Posted: Thu Dec 01, 2022 1:15 pm
by 220
Thankfully its only foxes that are giving me a hard time. Once lambs are a few weeks old they are fairly safe and rarely taken, they do grow rapidly.
Weighed one the other day and it was 23lbs at 14 days, birth weight would have been 8-10lbs so nearly a lb a day for the first few weeks. Healthy grown sheep are rarely troubled by foxes.
Dingos/feral dogs are a different story and can kill a lot of sheep in a single day. Touch wood I have never had a problem. I did have one on a cam once, given we share a boundary with state forest I gave them a call and they sent out one of their professional trappers. We found a bit of sign where it had walked the forestry tracks and they ran a trap line targeting it for a month without luck. Looks like it was just passing through and took up residence about 15 miles down the valley. Farmers further down the valley started losing sheep about the same time and ended up losing around 500 before the dog was shot 18months later.
I imagine coyotes would be a real issue with not only lambs but grown sheep and goats given they are bigger than a fox and will run in packs.
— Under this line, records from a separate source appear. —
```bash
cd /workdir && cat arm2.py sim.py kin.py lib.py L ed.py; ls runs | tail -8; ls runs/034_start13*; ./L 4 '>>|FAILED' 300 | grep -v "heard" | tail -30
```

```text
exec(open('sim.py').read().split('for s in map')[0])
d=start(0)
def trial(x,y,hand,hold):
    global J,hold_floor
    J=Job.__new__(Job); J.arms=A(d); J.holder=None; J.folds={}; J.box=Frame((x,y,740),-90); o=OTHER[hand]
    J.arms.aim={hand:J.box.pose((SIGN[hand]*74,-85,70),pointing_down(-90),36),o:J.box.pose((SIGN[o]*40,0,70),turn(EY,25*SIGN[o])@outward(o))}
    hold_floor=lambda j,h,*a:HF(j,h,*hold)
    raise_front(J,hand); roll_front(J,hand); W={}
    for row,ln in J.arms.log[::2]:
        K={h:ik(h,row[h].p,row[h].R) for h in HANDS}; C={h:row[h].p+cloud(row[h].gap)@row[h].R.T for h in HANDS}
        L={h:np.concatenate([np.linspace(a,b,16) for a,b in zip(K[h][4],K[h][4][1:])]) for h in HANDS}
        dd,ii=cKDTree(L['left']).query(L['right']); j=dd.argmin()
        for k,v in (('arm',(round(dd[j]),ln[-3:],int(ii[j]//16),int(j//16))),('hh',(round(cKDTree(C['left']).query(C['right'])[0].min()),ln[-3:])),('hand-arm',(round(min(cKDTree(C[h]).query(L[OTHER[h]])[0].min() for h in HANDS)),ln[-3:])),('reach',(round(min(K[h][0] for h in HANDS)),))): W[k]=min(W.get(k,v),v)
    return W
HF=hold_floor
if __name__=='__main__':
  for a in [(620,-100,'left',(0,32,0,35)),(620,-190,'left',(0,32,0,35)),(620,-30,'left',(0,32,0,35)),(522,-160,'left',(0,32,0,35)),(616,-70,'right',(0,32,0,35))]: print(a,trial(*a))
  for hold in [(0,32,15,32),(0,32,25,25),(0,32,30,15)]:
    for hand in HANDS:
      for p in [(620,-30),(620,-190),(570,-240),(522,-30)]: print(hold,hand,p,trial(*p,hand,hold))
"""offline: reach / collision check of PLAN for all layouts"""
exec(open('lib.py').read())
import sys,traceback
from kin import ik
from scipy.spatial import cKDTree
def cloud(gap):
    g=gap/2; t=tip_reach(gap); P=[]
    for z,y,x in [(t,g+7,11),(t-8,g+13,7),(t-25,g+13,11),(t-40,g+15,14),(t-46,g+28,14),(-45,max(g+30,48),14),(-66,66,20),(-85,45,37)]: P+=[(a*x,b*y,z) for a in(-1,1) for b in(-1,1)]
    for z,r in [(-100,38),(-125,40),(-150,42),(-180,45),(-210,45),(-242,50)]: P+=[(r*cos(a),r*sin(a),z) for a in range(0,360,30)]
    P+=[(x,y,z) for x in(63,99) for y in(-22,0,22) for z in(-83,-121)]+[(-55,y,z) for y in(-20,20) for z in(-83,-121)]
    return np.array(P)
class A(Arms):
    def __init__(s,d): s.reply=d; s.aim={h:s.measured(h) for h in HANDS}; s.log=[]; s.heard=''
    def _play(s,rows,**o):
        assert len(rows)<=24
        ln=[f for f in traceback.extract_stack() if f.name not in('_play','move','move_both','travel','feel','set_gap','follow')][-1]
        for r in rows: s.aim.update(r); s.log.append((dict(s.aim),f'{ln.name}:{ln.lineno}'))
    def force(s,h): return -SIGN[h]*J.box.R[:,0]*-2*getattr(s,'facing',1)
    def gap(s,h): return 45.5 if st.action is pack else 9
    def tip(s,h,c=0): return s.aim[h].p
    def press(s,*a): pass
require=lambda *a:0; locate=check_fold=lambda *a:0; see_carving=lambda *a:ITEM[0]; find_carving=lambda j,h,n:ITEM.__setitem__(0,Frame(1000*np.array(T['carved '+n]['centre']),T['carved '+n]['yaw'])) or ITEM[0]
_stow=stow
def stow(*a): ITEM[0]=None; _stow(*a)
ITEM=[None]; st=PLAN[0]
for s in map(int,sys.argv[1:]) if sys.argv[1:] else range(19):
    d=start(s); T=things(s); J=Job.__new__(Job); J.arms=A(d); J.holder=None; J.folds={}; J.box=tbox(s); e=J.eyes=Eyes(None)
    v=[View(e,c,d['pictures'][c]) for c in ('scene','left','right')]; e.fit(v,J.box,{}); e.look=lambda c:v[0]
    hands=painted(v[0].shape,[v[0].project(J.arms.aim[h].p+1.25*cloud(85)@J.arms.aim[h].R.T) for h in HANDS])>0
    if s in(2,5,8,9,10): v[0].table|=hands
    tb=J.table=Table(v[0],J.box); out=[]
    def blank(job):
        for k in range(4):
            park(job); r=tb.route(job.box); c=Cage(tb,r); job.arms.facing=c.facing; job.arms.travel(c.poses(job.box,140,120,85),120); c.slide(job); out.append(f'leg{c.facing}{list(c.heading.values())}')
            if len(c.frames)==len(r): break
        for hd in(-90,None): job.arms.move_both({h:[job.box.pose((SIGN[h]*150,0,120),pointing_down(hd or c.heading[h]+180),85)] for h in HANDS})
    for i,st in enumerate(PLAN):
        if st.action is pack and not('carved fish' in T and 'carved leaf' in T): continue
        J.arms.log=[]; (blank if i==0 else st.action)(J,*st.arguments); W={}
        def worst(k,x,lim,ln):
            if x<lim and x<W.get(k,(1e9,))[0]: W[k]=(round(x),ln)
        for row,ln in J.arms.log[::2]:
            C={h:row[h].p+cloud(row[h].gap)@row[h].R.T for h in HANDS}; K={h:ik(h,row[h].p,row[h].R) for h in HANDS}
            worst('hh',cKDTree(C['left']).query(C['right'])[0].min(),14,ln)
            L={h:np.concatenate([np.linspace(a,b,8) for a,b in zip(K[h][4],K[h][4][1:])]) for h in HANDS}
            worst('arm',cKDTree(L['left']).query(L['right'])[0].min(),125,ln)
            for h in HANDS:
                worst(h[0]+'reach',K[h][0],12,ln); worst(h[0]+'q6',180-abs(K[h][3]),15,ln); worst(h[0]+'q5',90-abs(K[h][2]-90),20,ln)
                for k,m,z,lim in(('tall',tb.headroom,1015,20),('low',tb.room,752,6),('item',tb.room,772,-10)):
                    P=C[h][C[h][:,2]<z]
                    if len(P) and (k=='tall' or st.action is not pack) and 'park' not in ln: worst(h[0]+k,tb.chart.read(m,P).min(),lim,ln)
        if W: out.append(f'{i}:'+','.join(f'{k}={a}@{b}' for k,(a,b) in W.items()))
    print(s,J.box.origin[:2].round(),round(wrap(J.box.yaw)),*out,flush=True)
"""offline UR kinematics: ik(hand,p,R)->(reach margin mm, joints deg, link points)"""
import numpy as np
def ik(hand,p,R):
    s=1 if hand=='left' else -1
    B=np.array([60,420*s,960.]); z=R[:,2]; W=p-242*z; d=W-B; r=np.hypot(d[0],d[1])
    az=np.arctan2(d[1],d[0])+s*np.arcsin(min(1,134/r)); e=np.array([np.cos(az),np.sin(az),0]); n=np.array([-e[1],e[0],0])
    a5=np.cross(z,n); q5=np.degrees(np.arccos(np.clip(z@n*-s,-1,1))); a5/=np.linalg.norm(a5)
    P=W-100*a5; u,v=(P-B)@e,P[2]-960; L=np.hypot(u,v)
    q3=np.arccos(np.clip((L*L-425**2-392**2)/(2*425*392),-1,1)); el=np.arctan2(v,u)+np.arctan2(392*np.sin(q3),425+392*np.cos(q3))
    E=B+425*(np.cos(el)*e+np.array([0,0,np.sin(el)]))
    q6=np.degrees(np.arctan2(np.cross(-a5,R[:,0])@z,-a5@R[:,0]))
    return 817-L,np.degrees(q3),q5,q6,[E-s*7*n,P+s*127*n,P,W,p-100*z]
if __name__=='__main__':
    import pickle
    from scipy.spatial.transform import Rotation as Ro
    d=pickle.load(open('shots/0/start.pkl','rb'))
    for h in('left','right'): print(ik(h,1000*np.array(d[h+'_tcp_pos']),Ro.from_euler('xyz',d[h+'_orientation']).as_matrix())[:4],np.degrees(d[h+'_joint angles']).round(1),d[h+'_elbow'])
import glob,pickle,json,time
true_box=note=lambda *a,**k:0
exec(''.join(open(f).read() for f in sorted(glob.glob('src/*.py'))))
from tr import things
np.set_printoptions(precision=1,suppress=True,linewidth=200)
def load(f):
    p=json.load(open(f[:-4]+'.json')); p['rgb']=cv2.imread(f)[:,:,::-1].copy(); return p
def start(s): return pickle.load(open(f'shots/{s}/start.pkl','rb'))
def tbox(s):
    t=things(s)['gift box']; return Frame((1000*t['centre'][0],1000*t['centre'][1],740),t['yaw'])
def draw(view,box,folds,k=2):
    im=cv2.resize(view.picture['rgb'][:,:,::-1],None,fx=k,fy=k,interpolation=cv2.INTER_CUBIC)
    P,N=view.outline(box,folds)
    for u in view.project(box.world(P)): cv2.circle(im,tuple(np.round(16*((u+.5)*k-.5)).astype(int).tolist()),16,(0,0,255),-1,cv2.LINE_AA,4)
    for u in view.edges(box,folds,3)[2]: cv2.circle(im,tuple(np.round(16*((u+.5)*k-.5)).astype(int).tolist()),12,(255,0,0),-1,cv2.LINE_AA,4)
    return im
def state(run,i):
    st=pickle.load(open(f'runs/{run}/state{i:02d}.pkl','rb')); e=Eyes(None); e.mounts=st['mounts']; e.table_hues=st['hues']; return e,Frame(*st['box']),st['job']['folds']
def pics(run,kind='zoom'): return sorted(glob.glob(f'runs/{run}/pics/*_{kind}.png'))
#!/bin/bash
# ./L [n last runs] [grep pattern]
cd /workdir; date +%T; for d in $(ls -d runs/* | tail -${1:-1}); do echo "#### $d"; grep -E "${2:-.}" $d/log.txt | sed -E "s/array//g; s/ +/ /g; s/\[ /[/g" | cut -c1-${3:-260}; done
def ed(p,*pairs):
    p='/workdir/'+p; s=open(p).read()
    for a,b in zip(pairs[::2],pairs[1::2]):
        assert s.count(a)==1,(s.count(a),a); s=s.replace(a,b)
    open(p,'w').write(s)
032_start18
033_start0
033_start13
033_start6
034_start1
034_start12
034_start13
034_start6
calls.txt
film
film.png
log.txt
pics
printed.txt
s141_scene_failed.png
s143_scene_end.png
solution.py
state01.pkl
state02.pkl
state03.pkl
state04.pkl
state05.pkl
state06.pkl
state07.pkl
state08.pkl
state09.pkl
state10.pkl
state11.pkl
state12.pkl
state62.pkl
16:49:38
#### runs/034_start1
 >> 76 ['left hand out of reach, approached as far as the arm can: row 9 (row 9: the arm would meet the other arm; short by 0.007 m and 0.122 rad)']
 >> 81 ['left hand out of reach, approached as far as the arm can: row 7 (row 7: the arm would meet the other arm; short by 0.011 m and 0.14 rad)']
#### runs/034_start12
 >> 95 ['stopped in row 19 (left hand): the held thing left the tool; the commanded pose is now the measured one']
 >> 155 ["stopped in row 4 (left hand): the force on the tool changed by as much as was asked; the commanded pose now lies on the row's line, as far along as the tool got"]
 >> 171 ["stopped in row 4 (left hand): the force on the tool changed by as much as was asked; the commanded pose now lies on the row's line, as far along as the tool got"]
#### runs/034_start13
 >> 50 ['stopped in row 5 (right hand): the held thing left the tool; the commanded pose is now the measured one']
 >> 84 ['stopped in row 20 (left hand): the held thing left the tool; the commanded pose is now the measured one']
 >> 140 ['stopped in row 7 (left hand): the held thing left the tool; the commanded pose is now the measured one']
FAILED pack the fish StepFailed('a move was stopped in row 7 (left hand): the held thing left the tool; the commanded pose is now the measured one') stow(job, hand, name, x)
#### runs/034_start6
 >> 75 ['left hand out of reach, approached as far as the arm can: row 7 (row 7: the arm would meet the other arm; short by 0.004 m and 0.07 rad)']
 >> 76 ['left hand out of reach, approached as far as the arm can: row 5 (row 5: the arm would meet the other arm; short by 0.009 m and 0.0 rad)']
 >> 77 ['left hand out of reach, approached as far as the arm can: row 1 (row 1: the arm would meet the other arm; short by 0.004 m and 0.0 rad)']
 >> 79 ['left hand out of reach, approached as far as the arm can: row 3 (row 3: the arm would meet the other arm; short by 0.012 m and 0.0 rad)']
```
We eat a fair bit of lamb, given 100lb live weight is just about the perfect size to eat they are very easy to process. No trouble to kill, dress and have a couple of lambs hanging in the cool room in under 1 hour. It will take me about half a day to process them. A 1000lb steer is a lot more work and requires a lot more equipment to process properly. I love beef and would class myself as reasonably competent at butchery but still find processing a steer to much to do myself.

Re: Sheep

Posted: Thu Dec 01, 2022 1:20 pm
by BrokenolMarine
We have a young Jersey bull calf (steer) scheduled for the butcher in April. You have to schedule them ten to twelve months in advance here. The calf has a name: Burger. :evil: His full name is Ham Burger. :twisted:

He has a pasture mate about the same age, his "sister." A black angus heifer named "Sissy.". She may hang around, but Miss T is already getting offers. If the right one comes in, she'll make someone nice breeding stock. We want to keep the two mom's we have for now. .. One is a milker, the other is due to drop her calf any day. :D

Re: Sheep

Posted: Thu Dec 01, 2022 2:58 pm
by 220
BrokenolMarine wrote:
Thu Dec 01, 2022 1:20 pm
We have a young Jersey bull calf (steer) scheduled for the butcher in April. You have to schedule them ten to twelve months in advance here. The calf has a name: Burger. :evil: His full name is Ham Burger. :twisted:

:lol:
Daughter has a lamb she is bottle raising currently, its name in sunny, short for Sunday roast.

Re: Sheep

Posted: Thu Dec 01, 2022 3:14 pm
by BrokenolMarine
That's funny right there. A farmer friend of Miss Tina gave my three girls a lamb to bottle raise after feral dogs killed his mother. They knew up front they had to give him back at six months. They were cool with it. Tina named him "Gyro."

My middle daughter goes off to Air Force bootcamp, then to Air Traffic Control school. One of her barracks pod mates is a young lady of Greek decent. My daughter calls. "Really Mom, Gyro?" ;)

Re: Sheep

Posted: Thu Dec 01, 2022 3:31 pm
by 220
BrokenolMarine wrote:
Thu Dec 01, 2022 3:14 pm
That's funny right there. A farmer friend of Miss Tina gave my three girls a lamb to bottle raise after feral dogs killed his mother. They knew up front they had to give him back at six months. They were cool with it. Tina named him "Gyro."

My middle daughter goes off to Air Force bootcamp, then to Air Traffic Control school. One of her barracks pod mates is a young lady of Greek decent. My daughter calls. "Really Mom, Gyro?" ;)
:lol:
Now you have just given me the inspiration for the next name.

Will call the next one Donna will be short for doner kebab

Re: Sheep

Posted: Thu Dec 01, 2022 4:03 pm
by BrokenolMarine
We've had some good names. Our previous milker was Marilyn Moorow.
I wanted to name the next one liza moonellie.